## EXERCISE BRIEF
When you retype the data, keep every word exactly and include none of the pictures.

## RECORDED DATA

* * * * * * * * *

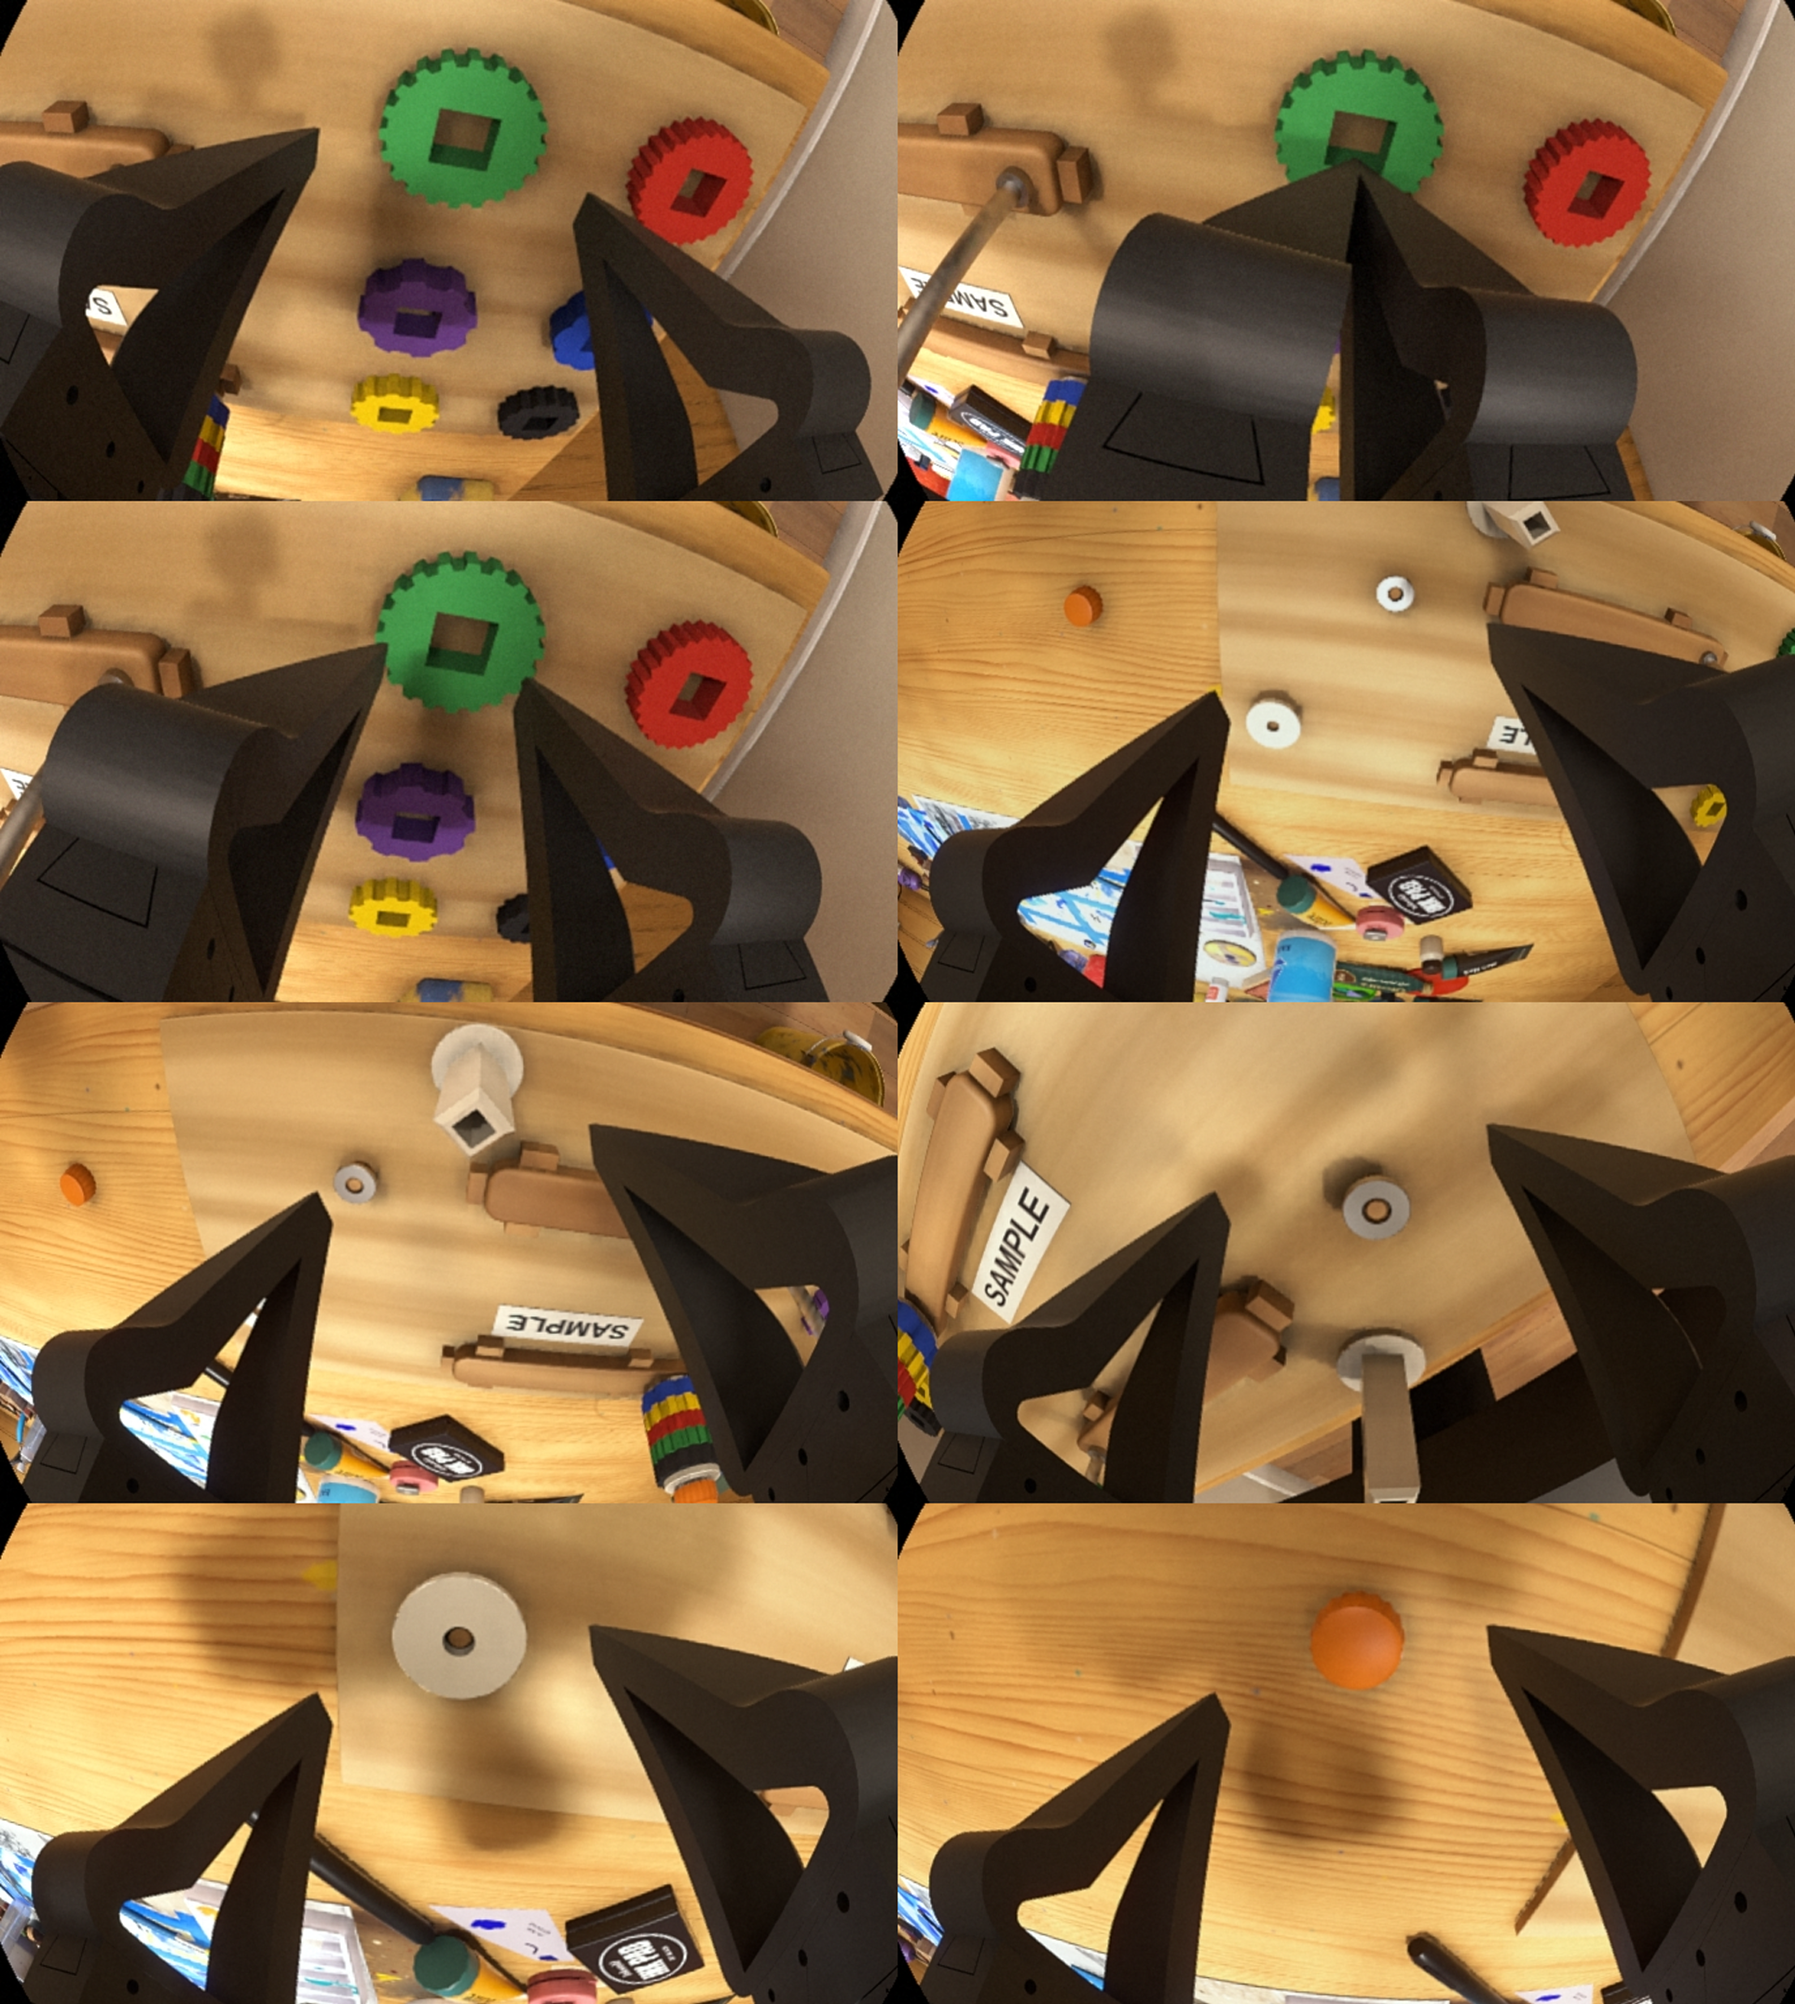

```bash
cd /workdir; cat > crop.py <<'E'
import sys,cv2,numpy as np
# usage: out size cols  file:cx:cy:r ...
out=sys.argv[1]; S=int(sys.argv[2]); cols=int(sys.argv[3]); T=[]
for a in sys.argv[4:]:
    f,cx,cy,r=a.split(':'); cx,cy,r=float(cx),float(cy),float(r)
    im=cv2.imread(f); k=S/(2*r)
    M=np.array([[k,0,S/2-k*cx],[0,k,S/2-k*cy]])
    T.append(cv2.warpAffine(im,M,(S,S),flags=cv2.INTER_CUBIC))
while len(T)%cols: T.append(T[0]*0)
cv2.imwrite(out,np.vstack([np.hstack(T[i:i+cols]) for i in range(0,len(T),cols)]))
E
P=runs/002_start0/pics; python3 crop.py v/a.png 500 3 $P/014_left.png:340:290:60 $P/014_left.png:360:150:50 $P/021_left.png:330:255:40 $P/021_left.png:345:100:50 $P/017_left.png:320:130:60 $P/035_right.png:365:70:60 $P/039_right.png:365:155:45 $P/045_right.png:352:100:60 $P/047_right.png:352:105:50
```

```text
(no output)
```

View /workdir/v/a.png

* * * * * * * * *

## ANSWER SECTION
```bash
cd /workdir; cat > crop.py <<'E'
import sys,cv2,numpy as np
# usage: out size cols  file:cx:cy:r ...
out=sys.argv[1]; S=int(sys.argv[2]); cols=int(sys.argv[3]); T=[]
for a in sys.argv[4:]:
    f,cx,cy,r=a.split(':'); cx,cy,r=float(cx),float(cy),float(r)
    im=cv2.imread(f); k=S/(2*r)
    M=np.array([[k,0,S/2-k*cx],[0,k,S/2-k*cy]])
    T.append(cv2.warpAffine(im,M,(S,S),flags=cv2.INTER_CUBIC))
while len(T)%cols: T.append(T[0]*0)
cv2.imwrite(out,np.vstack([np.hstack(T[i:i+cols]) for i in range(0,len(T),cols)]))
E
P=runs/002_start0/pics; python3 crop.py v/a.png 500 3 $P/014_left.png:340:290:60 $P/014_left.png:360:150:50 $P/021_left.png:330:255:40 $P/021_left.png:345:100:50 $P/017_left.png:320:130:60 $P/035_right.png:365:70:60 $P/039_right.png:365:155:45 $P/045_right.png:352:100:60 $P/047_right.png:352:105:50
```

```text
(no output)
```

View /workdir/v/a.png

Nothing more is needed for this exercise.